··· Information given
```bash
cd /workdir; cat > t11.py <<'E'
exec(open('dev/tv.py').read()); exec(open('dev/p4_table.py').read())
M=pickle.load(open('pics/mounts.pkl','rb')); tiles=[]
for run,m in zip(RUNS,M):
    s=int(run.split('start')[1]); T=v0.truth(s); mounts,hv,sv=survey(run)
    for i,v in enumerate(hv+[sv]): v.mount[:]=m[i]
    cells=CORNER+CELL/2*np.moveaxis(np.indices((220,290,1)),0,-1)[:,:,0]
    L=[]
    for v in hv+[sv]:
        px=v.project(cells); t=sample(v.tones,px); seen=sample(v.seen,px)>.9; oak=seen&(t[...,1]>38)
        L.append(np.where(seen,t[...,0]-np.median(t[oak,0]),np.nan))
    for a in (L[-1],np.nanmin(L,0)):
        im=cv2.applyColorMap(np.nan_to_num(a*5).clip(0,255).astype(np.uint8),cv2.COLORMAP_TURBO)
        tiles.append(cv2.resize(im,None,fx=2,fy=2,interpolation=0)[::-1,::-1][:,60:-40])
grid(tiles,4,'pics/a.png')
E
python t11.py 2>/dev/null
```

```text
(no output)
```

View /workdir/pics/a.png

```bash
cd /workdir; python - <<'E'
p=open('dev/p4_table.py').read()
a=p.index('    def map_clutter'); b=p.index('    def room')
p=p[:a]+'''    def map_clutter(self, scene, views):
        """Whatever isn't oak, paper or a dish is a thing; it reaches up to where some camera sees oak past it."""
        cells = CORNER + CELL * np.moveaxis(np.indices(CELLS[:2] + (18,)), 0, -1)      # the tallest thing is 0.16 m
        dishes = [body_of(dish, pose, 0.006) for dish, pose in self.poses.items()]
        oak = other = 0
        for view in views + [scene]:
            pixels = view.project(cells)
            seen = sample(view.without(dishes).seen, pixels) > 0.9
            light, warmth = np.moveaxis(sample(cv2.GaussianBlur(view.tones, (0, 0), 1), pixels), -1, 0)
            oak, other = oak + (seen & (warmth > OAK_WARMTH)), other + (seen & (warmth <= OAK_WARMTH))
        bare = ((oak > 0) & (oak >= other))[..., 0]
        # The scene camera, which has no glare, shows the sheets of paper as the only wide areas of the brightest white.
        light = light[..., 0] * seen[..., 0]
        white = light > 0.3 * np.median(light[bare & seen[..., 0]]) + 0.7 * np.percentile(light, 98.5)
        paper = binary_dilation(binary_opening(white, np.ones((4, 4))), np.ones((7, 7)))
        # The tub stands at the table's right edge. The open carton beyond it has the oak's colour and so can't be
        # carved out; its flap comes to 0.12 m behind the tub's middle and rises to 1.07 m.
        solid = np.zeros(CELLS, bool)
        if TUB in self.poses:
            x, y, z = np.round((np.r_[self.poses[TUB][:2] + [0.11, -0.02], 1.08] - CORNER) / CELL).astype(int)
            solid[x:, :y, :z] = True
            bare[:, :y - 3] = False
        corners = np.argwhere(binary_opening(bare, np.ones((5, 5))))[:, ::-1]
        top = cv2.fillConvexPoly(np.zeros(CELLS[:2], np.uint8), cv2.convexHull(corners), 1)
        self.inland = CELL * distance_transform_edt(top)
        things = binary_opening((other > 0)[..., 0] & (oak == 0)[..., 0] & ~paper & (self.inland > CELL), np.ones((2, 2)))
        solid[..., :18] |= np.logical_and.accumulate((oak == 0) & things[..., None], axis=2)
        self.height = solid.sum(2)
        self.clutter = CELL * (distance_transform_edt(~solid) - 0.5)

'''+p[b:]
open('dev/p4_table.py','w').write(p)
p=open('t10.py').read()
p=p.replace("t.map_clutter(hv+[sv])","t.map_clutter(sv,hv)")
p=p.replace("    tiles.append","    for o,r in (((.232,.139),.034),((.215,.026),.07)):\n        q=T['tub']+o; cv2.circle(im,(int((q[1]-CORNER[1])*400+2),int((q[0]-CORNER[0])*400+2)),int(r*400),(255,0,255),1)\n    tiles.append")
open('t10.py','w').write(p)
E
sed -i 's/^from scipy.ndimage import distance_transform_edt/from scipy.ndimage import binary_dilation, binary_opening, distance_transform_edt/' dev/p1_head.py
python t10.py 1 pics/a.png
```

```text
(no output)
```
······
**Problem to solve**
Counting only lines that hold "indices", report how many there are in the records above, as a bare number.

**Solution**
2